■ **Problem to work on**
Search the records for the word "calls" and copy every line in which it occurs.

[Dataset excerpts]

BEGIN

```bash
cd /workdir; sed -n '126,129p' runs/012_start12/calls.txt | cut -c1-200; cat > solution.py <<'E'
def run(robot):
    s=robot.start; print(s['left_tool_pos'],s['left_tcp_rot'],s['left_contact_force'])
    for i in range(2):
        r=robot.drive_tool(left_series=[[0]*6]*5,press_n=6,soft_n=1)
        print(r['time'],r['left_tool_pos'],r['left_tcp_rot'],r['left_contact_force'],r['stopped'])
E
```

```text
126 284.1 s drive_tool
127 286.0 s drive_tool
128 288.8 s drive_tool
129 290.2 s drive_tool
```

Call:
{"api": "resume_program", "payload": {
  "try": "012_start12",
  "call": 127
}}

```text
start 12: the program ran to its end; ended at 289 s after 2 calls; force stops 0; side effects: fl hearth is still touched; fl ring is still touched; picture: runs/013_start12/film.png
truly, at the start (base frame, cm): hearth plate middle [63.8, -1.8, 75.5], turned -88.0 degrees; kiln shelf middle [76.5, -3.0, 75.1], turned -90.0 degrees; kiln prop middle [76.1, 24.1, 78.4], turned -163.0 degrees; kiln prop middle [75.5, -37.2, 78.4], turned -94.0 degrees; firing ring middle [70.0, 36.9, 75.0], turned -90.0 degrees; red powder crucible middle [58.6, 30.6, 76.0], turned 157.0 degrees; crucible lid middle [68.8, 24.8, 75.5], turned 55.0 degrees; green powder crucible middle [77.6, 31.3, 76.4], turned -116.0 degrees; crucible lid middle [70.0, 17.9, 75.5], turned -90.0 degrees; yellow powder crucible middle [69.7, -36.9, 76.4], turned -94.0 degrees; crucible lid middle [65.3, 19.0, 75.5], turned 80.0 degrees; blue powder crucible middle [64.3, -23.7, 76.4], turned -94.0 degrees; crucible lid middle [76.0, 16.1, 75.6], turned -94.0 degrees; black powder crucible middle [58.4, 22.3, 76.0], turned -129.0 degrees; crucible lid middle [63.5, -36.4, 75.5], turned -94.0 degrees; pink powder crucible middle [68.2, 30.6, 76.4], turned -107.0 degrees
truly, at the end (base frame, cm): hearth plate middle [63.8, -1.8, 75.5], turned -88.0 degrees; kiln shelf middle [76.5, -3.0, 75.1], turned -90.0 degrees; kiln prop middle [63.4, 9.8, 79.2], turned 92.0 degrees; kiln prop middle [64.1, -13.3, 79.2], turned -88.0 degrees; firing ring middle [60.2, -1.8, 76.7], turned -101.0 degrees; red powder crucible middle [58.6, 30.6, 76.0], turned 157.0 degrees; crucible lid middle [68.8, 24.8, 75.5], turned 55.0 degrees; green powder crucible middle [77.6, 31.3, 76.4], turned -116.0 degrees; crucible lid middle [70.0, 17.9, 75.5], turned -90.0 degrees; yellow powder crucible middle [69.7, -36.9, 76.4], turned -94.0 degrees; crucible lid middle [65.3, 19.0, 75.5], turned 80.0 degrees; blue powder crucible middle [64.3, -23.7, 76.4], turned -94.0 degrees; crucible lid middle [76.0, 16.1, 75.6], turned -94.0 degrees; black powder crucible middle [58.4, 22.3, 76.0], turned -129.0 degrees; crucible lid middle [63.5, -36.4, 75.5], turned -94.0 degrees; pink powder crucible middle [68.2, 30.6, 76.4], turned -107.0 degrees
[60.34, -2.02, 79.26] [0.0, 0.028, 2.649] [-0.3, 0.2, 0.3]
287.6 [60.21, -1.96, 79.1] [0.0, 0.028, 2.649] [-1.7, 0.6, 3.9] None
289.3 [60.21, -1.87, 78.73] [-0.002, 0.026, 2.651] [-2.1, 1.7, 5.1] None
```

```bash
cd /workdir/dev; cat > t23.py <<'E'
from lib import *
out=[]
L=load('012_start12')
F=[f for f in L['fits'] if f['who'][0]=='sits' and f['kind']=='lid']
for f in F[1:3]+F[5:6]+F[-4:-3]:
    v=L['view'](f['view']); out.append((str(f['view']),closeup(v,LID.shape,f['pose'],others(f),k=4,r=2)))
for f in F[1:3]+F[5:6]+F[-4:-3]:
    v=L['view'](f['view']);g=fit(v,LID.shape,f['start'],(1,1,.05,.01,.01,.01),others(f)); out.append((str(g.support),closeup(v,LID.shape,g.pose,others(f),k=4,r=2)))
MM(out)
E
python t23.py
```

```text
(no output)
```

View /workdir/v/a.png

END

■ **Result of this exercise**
cd /workdir; sed -n '126,129p' runs/012_start12/calls.txt | cut -c1-200; cat > solution.py <<'E'
start 12: the program ran to its end; ended at 289 s after 2 calls; force stops 0; side effects: fl hearth is still touched; fl ring is still touched; picture: runs/013_start12/film.png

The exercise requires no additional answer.